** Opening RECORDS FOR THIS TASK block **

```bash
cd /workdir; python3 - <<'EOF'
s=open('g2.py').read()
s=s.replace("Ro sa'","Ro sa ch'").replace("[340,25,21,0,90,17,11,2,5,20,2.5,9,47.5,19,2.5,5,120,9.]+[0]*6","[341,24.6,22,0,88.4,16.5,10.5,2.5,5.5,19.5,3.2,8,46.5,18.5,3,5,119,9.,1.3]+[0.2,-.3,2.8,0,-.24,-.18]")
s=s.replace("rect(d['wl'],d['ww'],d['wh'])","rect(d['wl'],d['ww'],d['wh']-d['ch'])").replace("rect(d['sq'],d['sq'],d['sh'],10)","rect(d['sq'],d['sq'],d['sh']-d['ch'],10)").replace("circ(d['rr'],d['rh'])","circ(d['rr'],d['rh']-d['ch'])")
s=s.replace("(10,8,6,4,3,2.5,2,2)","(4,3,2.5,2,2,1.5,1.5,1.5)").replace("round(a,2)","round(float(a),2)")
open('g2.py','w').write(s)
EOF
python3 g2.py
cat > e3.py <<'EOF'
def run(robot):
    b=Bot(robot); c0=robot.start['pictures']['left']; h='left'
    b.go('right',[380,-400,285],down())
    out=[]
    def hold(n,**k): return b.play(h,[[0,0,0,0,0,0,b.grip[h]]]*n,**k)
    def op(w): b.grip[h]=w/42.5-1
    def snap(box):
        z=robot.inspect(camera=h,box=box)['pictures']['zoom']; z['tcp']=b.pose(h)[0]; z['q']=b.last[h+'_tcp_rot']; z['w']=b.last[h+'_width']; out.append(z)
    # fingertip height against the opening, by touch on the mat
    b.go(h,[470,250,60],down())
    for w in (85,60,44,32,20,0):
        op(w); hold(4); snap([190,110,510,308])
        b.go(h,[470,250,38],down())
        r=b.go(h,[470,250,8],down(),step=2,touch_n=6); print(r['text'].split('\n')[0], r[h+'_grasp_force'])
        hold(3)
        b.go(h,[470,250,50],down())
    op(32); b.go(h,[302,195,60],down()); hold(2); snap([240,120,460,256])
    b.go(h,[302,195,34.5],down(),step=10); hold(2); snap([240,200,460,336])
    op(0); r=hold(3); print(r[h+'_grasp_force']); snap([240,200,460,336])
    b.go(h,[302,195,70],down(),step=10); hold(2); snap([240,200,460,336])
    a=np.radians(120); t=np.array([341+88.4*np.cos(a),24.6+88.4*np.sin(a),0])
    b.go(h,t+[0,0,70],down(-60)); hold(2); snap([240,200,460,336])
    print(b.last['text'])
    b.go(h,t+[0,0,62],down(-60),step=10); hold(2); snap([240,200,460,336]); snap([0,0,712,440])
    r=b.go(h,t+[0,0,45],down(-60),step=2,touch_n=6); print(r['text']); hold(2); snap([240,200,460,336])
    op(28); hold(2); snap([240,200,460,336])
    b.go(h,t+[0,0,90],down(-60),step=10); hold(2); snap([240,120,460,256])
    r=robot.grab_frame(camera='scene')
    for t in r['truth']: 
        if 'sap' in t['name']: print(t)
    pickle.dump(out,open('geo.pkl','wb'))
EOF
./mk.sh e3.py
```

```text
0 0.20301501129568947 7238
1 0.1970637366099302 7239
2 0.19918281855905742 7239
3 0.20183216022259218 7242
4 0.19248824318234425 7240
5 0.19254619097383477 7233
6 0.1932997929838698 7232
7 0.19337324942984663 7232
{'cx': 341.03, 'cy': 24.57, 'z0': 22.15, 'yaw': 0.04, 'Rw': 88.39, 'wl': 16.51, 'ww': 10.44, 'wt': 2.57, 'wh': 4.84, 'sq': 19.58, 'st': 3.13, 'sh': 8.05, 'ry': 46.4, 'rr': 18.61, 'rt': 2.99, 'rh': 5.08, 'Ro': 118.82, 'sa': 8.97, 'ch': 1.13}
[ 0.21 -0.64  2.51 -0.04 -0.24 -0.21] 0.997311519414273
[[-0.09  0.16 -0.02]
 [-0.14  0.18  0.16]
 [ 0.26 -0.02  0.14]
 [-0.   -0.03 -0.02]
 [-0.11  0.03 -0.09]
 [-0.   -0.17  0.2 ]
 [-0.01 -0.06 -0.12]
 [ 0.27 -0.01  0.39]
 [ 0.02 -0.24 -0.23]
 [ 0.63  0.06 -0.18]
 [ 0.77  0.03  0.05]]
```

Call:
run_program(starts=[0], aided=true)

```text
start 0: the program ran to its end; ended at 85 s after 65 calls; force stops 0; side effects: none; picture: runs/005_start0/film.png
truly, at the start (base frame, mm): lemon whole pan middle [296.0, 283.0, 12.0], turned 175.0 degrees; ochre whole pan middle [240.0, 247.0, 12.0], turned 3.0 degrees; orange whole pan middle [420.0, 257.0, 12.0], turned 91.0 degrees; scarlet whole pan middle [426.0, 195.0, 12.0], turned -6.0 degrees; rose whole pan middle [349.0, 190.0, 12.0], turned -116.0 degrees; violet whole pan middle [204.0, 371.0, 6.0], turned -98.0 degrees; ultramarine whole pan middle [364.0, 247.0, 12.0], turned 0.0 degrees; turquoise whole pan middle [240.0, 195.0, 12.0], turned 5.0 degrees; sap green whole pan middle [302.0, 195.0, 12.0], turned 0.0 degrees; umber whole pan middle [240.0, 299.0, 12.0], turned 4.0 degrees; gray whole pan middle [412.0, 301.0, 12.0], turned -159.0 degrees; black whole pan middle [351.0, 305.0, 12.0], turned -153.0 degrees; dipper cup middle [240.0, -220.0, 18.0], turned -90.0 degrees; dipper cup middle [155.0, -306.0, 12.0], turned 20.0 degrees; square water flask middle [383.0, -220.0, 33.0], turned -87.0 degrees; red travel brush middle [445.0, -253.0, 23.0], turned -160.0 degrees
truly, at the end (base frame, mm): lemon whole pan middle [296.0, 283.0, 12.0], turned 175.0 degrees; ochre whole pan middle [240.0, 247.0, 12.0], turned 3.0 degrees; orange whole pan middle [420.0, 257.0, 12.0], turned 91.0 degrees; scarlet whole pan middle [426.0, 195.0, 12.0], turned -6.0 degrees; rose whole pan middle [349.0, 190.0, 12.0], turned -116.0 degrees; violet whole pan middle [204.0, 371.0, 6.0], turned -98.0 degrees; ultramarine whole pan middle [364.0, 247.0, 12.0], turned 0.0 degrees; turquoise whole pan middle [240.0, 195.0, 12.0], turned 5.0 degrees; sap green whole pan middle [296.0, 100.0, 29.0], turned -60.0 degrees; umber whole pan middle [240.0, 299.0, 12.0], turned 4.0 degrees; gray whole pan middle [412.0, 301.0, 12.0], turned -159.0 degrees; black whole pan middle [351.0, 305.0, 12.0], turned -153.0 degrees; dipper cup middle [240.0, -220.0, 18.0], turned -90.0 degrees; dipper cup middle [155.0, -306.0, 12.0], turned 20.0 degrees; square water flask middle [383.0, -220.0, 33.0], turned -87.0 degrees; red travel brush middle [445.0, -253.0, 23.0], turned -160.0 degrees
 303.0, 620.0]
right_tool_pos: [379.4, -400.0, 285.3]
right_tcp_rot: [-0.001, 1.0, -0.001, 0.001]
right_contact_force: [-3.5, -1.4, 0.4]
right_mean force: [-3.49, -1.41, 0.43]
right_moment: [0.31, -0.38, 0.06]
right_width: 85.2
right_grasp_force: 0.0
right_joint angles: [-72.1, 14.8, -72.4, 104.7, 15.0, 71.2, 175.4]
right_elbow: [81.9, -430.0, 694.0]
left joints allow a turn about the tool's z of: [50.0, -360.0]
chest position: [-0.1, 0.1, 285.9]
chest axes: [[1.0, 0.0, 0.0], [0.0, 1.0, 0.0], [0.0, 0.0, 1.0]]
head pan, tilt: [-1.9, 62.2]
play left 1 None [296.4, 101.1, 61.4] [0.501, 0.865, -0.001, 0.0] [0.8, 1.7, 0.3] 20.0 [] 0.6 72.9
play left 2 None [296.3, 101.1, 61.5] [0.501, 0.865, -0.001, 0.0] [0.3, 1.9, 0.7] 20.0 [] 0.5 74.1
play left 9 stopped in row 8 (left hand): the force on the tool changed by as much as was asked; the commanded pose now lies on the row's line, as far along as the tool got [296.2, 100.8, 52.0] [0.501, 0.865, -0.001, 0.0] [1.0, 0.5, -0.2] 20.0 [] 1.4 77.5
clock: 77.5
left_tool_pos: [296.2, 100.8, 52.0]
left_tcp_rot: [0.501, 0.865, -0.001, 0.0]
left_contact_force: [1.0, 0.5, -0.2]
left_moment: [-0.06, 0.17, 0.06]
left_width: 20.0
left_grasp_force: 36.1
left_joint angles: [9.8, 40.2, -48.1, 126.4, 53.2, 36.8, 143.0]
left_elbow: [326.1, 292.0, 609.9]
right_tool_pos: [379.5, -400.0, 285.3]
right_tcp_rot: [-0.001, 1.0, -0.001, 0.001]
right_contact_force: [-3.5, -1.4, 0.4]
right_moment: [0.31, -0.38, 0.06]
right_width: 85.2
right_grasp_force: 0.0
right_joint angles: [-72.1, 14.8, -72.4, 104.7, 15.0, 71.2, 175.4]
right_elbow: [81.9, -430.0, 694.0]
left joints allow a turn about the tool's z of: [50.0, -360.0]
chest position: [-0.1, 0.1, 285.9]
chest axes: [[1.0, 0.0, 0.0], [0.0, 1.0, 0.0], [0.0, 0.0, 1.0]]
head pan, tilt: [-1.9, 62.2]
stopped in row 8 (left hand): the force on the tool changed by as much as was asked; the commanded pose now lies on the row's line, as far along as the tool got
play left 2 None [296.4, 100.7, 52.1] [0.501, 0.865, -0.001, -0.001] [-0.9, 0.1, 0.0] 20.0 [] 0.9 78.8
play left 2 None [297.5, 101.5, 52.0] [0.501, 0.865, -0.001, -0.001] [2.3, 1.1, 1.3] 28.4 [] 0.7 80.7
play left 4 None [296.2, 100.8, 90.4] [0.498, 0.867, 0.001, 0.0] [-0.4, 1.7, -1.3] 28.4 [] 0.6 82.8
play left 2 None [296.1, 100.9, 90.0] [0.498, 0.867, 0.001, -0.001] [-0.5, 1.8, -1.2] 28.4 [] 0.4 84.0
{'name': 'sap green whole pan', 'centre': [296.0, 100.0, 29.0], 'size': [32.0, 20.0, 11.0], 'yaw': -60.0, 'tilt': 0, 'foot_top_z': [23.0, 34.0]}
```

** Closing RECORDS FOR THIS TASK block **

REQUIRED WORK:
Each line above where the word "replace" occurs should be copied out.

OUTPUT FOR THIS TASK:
s=s.replace("Ro sa'","Ro sa ch'").replace("[340,25,21,0,90,17,11,2,5,20,2.5,9,47.5,19,2.5,5,120,9.]+[0]*6","[341,24.6,22,0,88.4,16.5,10.5,2.5,5.5,19.5,3.2,8,46.5,18.5,3,5,119,9.,1.3]+[0.2,-.3,2.8,0,-.24,-.18]")
s=s.replace("rect(d['wl'],d['ww'],d['wh'])","rect(d['wl'],d['ww'],d['wh']-d['ch'])").replace("rect(d['sq'],d['sq'],d['sh'],10)","rect(d['sq'],d['sq'],d['sh']-d['ch'],10)").replace("circ(d['rr'],d['rh'])","circ(d['rr'],d['rh']-d['ch'])")
s=s.replace("(10,8,6,4,3,2.5,2,2)","(4,3,2.5,2,2,1.5,1.5,1.5)").replace("round(a,2)","round(float(a),2)")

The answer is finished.